Submitted by cloneofsimo t3_ykiuq0 in MachineLearning
Hi. Today I've came across this interesting paper https://arxiv.org/abs/2210.16056 that proposes interesting method to combine semantics of text and image in diffusion process.
In short, this mixes "layout" with "content", however unlike style transfer,
>"...semantic mixing aims to fuse multiple semantics into one single object."
I was surprised by the examples they showed, so I wanted to try it but the code wasn't available. I've implemented the method myself, and I wanted to share it here!
https://github.com/cloneofsimo/magicmix
Layout of \"realistic photo of a rabbit\" with content of \"tiger\"
I hope my implementation helps who is reading the paper!
Note: I'm not the author of the paper, and this is not an official implementation
Inevitable-Ad8503 t1_iuth7a3 wrote
Nice.
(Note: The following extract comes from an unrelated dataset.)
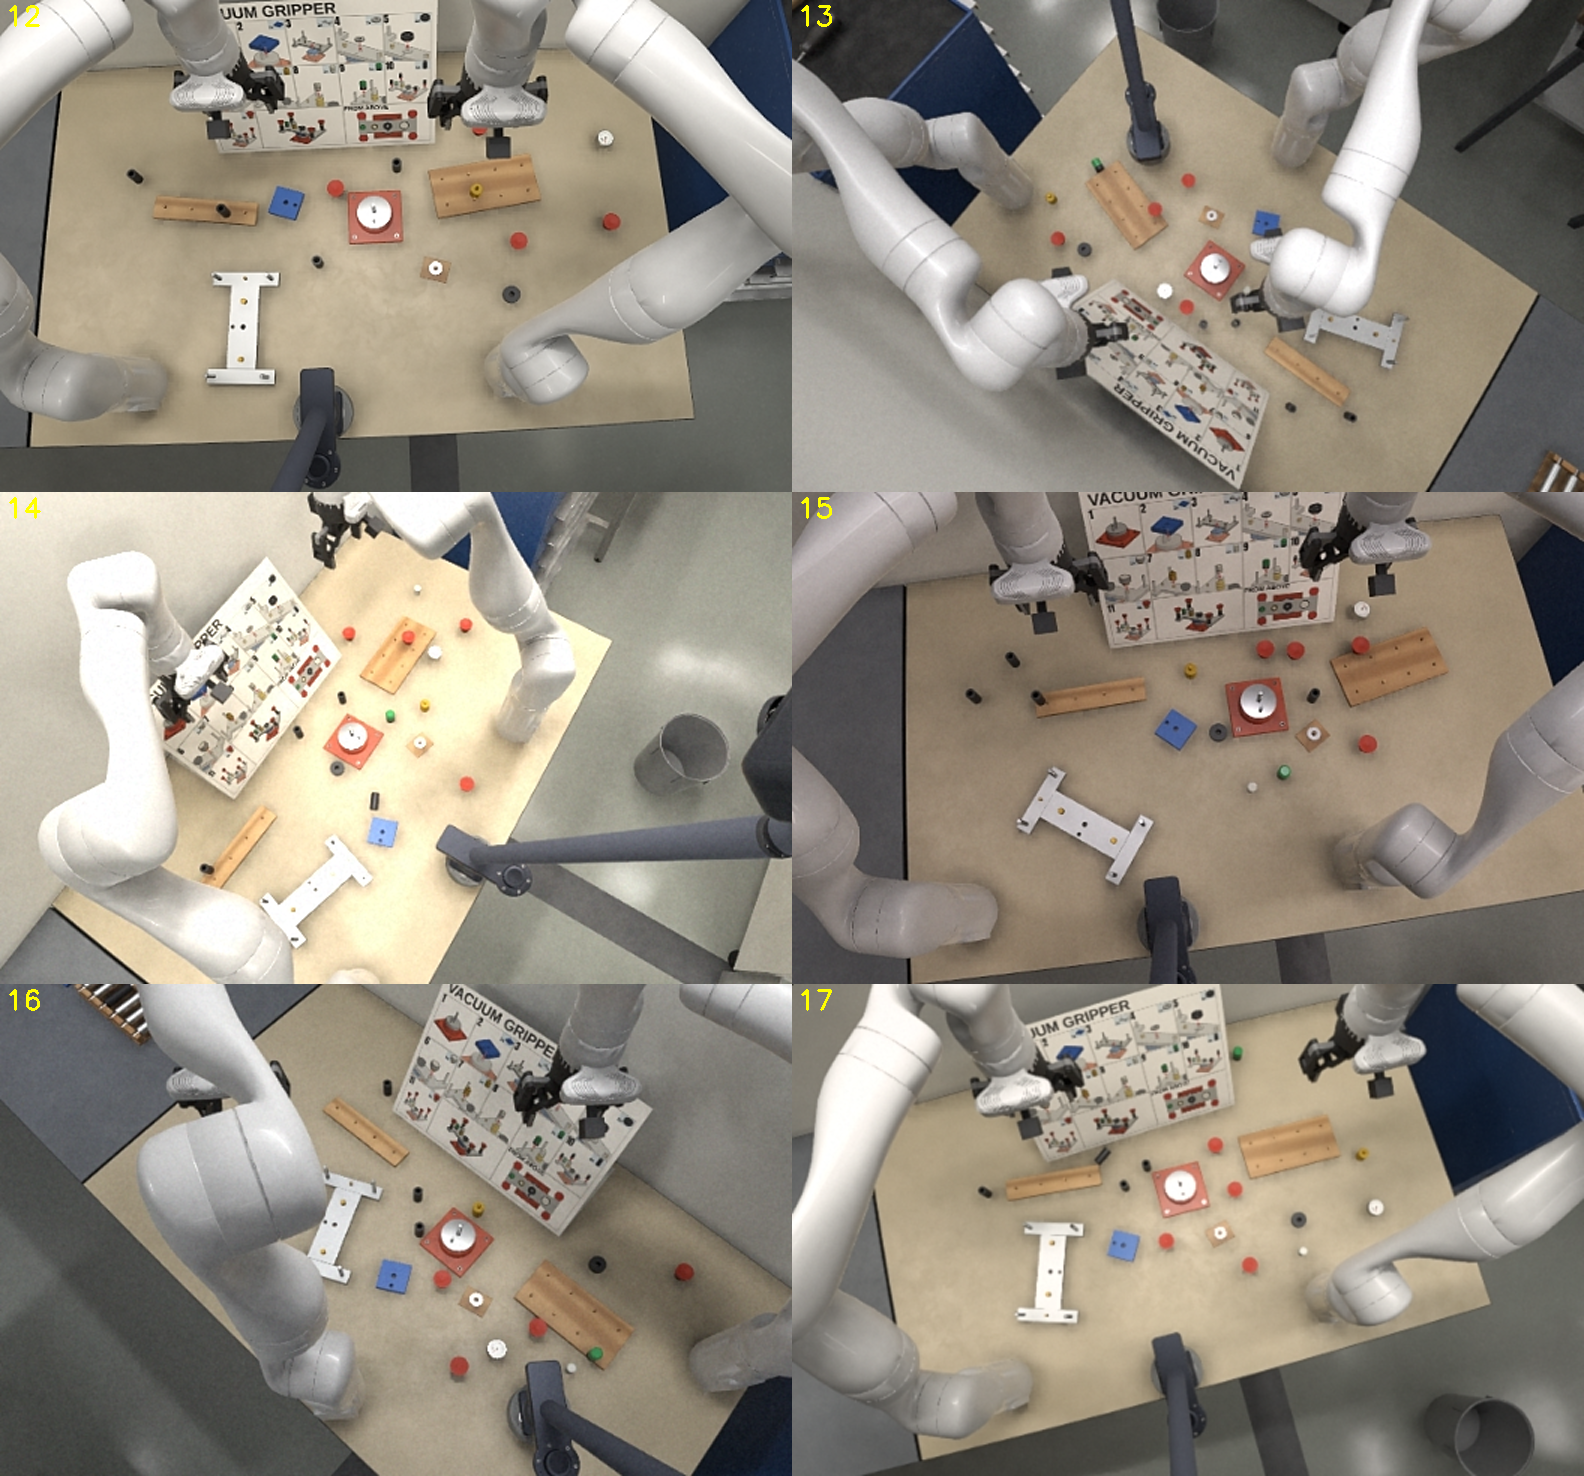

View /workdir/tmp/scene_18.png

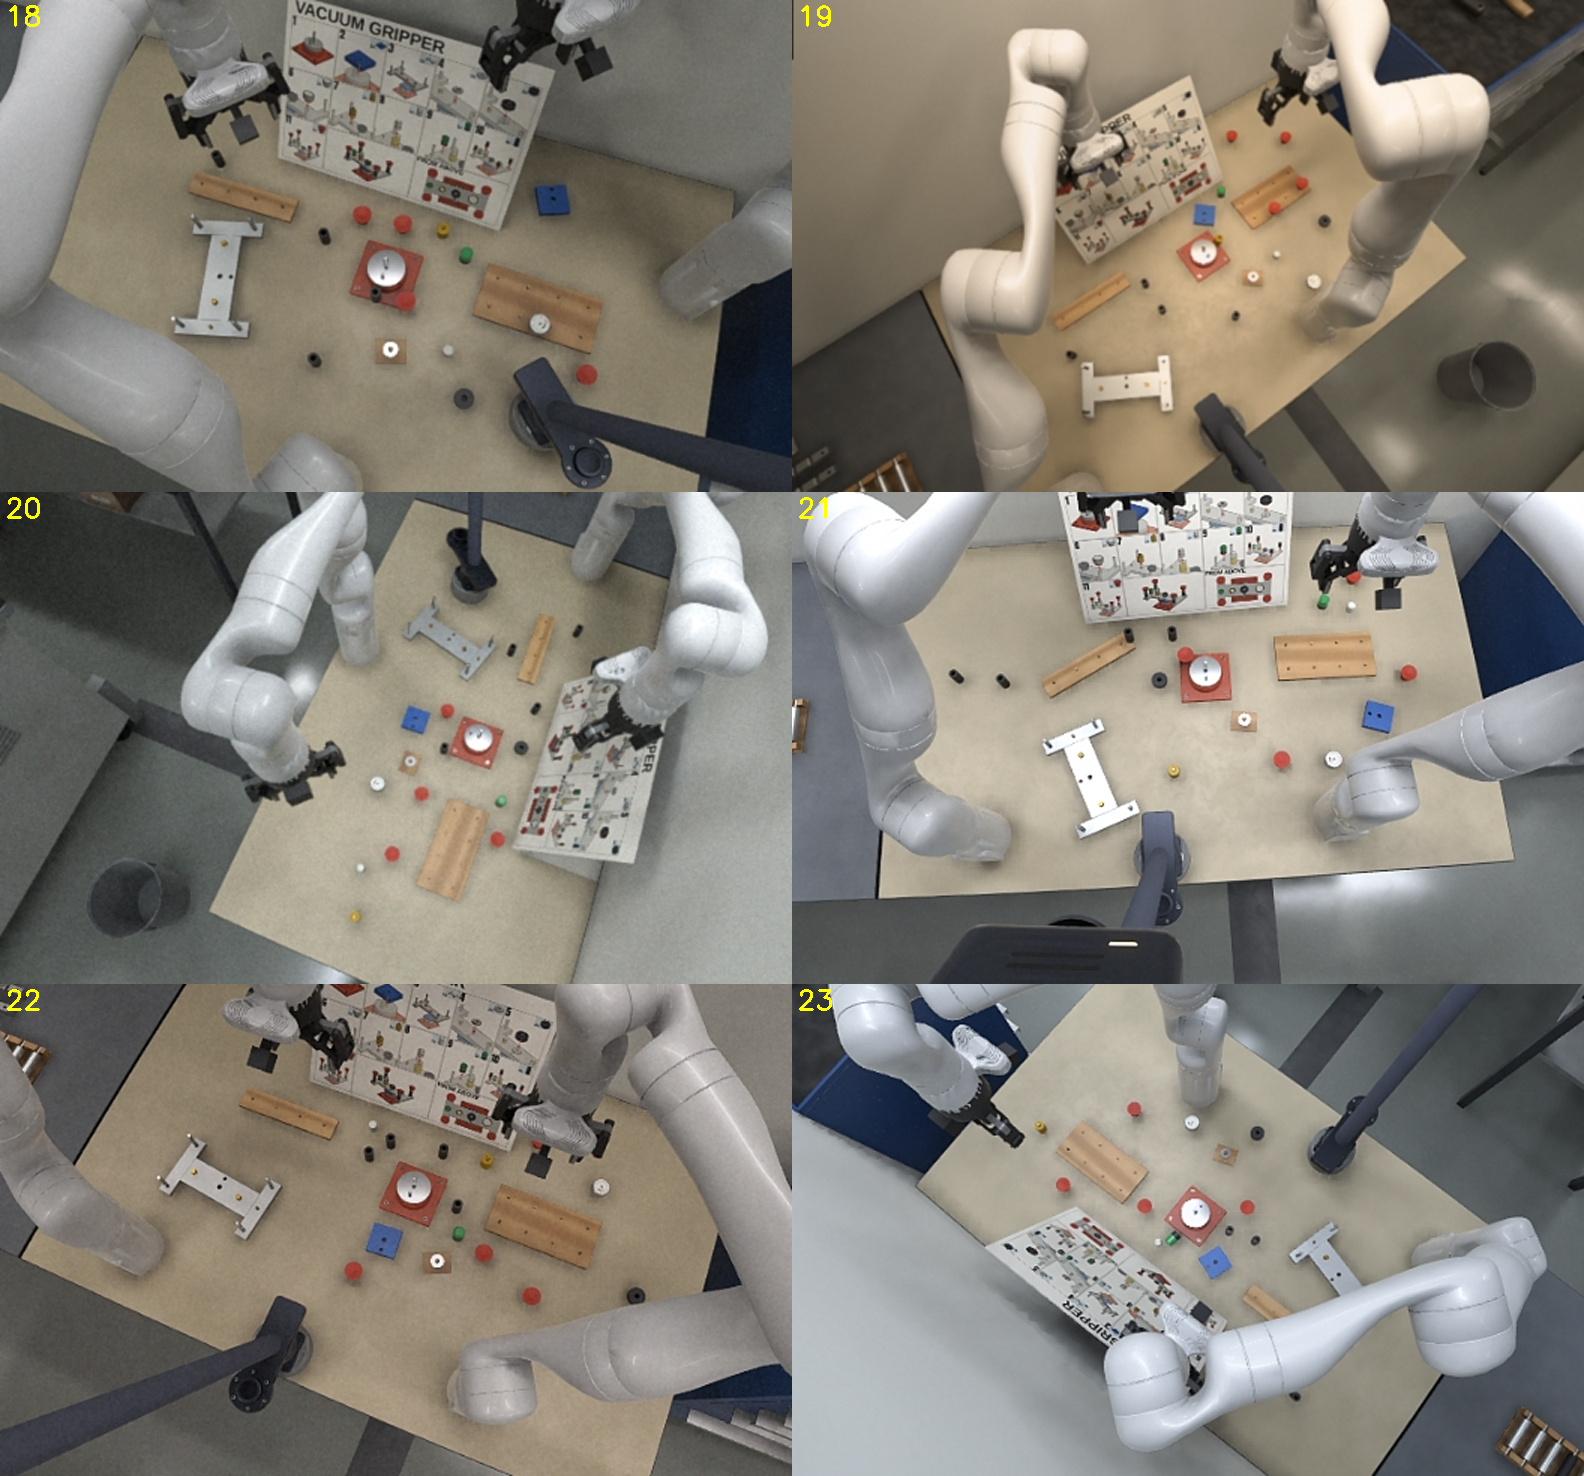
Thanks for taking the time to implement and to share. I get the feeling that this approach will be way more coherent for certain types of content and layout (mayhaps when prompting something like “a tiger and a bunny sitting side by side” and the “traditional” (is it old enough to have traditions yet?) approach will be better for other types, perhaps such as “a tiger and a bunny”, where the intent is what that approach often results in, some interpolation between the two objects; a chimera or mutant.
Or maybe another way to explain is that this MagixMix is akin to orchestration of multiple parts, and the present approach is more akin to a mashup of multiple parts; each has its own strengths and appropriate applications.